Что зачем? – не поняла Ольга.
Зачем заботиться?
Ну, как зачем? – растерялась Ольга от такого нелепого вопроса. – Вы же не хотите умереть,– сказала она первое, что пришло ей в такой ситуации в голову.
Хочу, – вдруг без всякого пафоса, совершенно спокойно ответила она.
Почему? Вы что, серьезно больны? – испугалась Ольга.
— Да вроде нет.
— Как же вы тогда так можете говорить? Как можно хотеть умереть? Что-то случилось?
— Случилось то, что я устала…
— Устали? Так я и говорю, что надо поехать на дачу. Вам надо развеяться, вы здесь одна, вам надо сменить обстановку, чем-то заняться…
— Не хочу… Да и чем я могу заняться? Все мои дела я уже переделала. Да и сил больше не осталось. Ни на что. Вышли все силы из меня. Те, что были отпущены на мою жизнь.
Тетя говорила все это с какой-то – не улыбкой, нет, с усмешкой, что ли. Ольга даже подумала, что она так шутит, на сей раз не очень удачно. Известна была ее манера говорить так, что сразу не поймешь, всерьез ли это. И она продолжала гнуть свое.
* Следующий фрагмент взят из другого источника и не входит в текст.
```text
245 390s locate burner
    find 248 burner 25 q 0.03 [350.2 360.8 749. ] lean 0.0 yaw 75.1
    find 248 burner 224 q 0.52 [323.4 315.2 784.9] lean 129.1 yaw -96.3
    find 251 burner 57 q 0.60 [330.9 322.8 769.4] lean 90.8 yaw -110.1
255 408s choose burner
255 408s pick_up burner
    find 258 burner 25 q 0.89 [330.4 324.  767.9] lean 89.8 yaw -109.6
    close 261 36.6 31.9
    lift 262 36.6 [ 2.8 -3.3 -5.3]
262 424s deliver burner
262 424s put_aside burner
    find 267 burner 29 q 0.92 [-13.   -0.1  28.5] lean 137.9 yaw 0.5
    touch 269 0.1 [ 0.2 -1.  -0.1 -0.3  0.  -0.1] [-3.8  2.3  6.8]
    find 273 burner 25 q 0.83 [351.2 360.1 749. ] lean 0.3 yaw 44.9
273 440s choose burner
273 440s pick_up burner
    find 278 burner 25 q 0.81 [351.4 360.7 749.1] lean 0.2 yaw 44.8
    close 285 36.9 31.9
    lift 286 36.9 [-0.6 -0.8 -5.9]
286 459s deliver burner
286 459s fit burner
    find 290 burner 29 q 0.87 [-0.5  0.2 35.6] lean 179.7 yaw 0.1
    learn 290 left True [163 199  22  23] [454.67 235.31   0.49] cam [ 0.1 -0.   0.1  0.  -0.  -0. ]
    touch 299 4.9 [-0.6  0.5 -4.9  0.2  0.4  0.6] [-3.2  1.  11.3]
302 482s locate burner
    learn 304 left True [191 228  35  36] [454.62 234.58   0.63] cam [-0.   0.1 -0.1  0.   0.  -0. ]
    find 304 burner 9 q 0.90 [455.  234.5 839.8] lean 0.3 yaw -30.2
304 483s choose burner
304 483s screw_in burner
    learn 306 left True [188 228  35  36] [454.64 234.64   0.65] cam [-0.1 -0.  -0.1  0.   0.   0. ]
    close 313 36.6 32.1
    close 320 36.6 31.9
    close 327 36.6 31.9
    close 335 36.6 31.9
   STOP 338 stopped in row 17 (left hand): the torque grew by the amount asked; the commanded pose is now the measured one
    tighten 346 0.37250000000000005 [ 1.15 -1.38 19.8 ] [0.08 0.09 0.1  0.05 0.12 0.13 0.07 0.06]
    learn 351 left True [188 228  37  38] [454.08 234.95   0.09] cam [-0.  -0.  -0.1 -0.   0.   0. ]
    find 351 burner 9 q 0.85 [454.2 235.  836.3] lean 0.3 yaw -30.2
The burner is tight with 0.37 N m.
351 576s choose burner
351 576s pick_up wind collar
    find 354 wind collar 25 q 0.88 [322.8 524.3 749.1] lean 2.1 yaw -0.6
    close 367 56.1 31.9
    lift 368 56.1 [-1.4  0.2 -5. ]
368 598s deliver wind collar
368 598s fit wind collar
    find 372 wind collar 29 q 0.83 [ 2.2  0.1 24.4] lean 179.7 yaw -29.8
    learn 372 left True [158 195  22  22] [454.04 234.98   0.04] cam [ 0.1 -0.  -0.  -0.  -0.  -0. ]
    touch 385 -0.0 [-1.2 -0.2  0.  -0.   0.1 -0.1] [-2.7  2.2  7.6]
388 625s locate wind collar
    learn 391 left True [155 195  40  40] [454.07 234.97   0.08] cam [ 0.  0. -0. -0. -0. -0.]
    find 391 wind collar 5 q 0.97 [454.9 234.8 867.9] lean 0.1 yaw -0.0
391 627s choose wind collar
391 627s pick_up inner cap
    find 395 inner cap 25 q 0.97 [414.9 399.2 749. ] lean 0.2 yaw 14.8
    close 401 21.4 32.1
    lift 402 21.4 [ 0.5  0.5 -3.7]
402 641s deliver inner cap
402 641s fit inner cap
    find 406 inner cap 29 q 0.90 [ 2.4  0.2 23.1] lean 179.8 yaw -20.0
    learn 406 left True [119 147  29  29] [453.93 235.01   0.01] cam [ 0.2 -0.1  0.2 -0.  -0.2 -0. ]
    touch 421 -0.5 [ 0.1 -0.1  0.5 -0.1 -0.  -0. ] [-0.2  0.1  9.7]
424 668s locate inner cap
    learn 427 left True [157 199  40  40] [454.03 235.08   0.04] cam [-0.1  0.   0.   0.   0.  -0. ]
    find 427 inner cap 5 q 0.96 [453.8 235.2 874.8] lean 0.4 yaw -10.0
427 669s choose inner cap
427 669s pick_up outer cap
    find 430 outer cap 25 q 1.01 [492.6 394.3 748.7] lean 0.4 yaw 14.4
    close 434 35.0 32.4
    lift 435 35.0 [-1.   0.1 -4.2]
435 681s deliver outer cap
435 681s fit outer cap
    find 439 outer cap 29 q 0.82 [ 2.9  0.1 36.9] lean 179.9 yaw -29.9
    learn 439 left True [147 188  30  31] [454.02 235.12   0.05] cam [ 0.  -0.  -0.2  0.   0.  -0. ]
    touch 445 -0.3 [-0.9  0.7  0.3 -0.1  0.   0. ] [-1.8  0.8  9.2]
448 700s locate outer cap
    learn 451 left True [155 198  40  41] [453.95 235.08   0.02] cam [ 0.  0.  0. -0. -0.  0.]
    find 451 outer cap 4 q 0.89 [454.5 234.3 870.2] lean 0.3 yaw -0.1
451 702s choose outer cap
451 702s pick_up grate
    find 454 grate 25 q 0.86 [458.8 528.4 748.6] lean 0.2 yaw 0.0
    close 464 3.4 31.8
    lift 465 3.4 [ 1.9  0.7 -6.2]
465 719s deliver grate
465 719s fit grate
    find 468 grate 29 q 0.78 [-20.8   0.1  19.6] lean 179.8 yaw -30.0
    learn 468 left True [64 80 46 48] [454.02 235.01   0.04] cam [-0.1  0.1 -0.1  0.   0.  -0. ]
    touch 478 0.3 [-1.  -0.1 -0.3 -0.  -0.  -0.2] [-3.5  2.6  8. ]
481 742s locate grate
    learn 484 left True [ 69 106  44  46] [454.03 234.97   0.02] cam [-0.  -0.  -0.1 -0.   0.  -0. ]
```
Как можно говорить такое: хочу умереть. Разве вы не боитесь смерти?
Нет, не боюсь.
А такое может быть?
Вот видишь, может. Когда человеку уже ничего не надо, ничто не в радость, все неинтересно, скучно. Это и значит, что он устал. Устал жить. Вот это со мной и произошло. Так бывает. Мне кажется, это счастье, когда человек так чувствует себя в старости. Ведь тогда не страшно умирать. Вот как мне сейчас. Да и заждались меня там все мои…
Последняя фраза произвела на Ольгу уж совсем странное впечатление. Тетя никогда не была религиозной. Во всяком случае, она никогда не ходила в церковь и не говорила на религиозные темы. Поэтому Ольга решила, что тетя просто заговаривается. Тем более, кто могли быть эти таинственные «все мои», заждавшиеся тетю, когда кроме дяди Димы у нее никого не было. Продолжать разговор после этой странной фразы показалось Ольге невозможным. Она как-то скомкано попрощалась и ушла.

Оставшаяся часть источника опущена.